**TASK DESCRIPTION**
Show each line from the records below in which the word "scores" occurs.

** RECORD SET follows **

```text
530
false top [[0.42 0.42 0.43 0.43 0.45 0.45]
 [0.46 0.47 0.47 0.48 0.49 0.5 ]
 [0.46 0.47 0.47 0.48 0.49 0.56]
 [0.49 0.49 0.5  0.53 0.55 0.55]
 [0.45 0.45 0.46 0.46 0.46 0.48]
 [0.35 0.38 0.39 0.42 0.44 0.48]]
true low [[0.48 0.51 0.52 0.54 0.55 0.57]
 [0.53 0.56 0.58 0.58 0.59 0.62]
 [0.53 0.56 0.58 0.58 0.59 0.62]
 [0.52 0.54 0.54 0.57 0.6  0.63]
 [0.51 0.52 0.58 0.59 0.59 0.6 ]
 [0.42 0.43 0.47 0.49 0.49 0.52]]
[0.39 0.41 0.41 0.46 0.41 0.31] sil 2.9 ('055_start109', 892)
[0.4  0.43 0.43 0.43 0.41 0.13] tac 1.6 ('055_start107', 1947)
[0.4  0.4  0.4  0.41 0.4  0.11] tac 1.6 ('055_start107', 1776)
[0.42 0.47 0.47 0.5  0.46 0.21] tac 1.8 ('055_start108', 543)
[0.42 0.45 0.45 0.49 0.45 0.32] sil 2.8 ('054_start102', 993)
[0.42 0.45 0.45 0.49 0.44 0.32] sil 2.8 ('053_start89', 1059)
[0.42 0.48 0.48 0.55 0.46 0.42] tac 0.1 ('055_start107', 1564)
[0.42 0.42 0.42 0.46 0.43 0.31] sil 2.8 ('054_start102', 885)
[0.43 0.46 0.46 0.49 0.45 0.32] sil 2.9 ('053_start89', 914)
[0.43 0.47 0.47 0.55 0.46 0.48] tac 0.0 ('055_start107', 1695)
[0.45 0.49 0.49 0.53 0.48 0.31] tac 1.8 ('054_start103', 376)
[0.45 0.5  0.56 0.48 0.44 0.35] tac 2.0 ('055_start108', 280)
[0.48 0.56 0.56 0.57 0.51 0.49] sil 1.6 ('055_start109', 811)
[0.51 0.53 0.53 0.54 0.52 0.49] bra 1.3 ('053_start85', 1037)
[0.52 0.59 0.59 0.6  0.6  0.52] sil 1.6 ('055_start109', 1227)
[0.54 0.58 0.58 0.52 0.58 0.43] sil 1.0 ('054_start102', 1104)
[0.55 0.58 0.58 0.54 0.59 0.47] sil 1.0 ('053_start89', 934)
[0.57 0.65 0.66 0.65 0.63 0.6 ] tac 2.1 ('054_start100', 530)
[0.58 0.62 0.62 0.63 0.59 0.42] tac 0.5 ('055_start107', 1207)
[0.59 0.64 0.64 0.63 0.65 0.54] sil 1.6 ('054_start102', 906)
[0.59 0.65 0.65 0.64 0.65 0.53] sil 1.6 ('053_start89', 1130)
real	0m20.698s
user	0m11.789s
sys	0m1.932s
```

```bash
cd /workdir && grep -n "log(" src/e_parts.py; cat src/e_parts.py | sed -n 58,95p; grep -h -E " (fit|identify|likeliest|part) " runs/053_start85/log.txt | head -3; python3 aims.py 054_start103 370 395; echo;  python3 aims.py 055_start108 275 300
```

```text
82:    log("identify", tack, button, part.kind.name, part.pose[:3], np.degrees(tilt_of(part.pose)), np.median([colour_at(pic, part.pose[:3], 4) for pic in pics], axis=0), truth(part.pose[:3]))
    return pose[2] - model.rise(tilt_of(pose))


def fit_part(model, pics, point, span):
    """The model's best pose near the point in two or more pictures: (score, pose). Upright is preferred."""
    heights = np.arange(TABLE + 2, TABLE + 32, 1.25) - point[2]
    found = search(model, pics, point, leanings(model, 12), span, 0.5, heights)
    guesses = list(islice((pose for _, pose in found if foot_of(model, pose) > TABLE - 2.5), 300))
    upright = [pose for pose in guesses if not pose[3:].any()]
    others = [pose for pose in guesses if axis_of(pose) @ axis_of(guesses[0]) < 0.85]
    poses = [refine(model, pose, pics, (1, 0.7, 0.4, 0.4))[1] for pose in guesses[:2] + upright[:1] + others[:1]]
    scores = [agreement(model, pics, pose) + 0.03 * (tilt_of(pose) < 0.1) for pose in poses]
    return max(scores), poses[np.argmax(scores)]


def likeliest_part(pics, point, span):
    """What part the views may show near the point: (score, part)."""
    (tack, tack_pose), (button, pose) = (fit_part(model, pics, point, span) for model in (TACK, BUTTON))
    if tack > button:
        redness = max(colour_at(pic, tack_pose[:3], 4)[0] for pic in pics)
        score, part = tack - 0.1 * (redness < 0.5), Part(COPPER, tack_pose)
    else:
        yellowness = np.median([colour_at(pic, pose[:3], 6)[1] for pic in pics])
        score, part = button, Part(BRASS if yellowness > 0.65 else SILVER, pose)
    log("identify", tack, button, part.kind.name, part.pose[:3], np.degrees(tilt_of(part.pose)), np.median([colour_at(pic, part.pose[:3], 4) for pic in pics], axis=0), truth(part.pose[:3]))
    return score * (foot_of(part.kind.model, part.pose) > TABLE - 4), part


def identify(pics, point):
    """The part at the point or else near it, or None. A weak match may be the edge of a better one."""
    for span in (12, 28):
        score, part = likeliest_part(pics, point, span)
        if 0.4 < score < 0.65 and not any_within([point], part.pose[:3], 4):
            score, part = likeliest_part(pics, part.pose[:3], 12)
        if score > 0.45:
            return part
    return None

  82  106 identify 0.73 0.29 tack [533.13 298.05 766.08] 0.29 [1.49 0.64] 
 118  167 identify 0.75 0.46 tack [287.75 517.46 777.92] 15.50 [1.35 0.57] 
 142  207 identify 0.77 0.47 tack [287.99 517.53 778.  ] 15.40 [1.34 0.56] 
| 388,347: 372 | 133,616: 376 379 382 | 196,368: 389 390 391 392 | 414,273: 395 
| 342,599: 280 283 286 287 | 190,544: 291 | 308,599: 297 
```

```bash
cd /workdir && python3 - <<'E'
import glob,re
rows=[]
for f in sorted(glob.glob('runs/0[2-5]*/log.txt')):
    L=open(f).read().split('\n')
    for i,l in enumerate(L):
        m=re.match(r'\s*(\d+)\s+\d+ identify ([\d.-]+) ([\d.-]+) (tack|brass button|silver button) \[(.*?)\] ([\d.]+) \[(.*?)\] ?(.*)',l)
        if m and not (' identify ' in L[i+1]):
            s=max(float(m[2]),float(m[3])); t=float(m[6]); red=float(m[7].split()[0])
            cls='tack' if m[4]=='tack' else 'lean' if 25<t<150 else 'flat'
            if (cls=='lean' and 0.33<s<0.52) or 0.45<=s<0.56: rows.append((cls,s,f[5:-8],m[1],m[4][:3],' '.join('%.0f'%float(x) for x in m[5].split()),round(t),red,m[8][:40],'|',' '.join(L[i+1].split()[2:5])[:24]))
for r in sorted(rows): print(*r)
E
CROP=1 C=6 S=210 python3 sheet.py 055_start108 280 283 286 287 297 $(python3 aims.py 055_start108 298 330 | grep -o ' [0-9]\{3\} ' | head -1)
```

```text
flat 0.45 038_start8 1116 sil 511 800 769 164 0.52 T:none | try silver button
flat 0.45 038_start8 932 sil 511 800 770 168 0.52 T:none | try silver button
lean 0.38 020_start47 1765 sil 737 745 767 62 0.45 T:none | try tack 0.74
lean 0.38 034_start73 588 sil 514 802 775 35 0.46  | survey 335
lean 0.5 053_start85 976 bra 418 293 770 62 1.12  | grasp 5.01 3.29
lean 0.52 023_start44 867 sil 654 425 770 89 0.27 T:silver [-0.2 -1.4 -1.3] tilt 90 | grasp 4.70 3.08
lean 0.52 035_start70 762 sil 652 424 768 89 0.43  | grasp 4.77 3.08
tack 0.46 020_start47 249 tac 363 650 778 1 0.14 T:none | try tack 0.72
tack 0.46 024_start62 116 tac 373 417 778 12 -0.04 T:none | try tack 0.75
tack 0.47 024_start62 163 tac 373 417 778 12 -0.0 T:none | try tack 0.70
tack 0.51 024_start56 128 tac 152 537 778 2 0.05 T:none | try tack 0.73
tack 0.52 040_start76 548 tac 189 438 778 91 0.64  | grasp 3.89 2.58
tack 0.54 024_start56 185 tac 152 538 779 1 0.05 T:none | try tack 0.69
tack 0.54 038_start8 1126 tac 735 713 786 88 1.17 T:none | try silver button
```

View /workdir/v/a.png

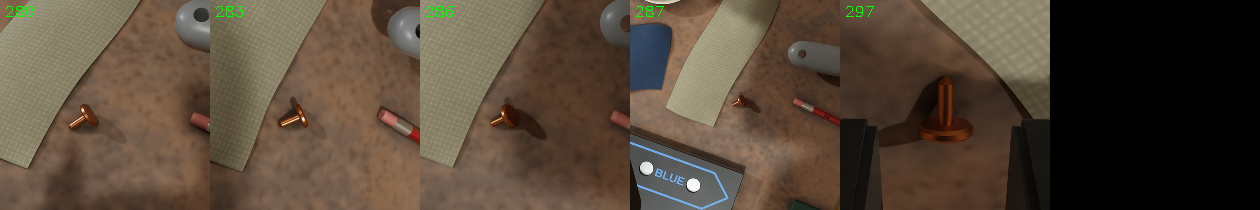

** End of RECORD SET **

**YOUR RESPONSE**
    scores = [agreement(model, pics, pose) + 0.03 * (tilt_of(pose) < 0.1) for pose in poses]
    return max(scores), poses[np.argmax(scores)]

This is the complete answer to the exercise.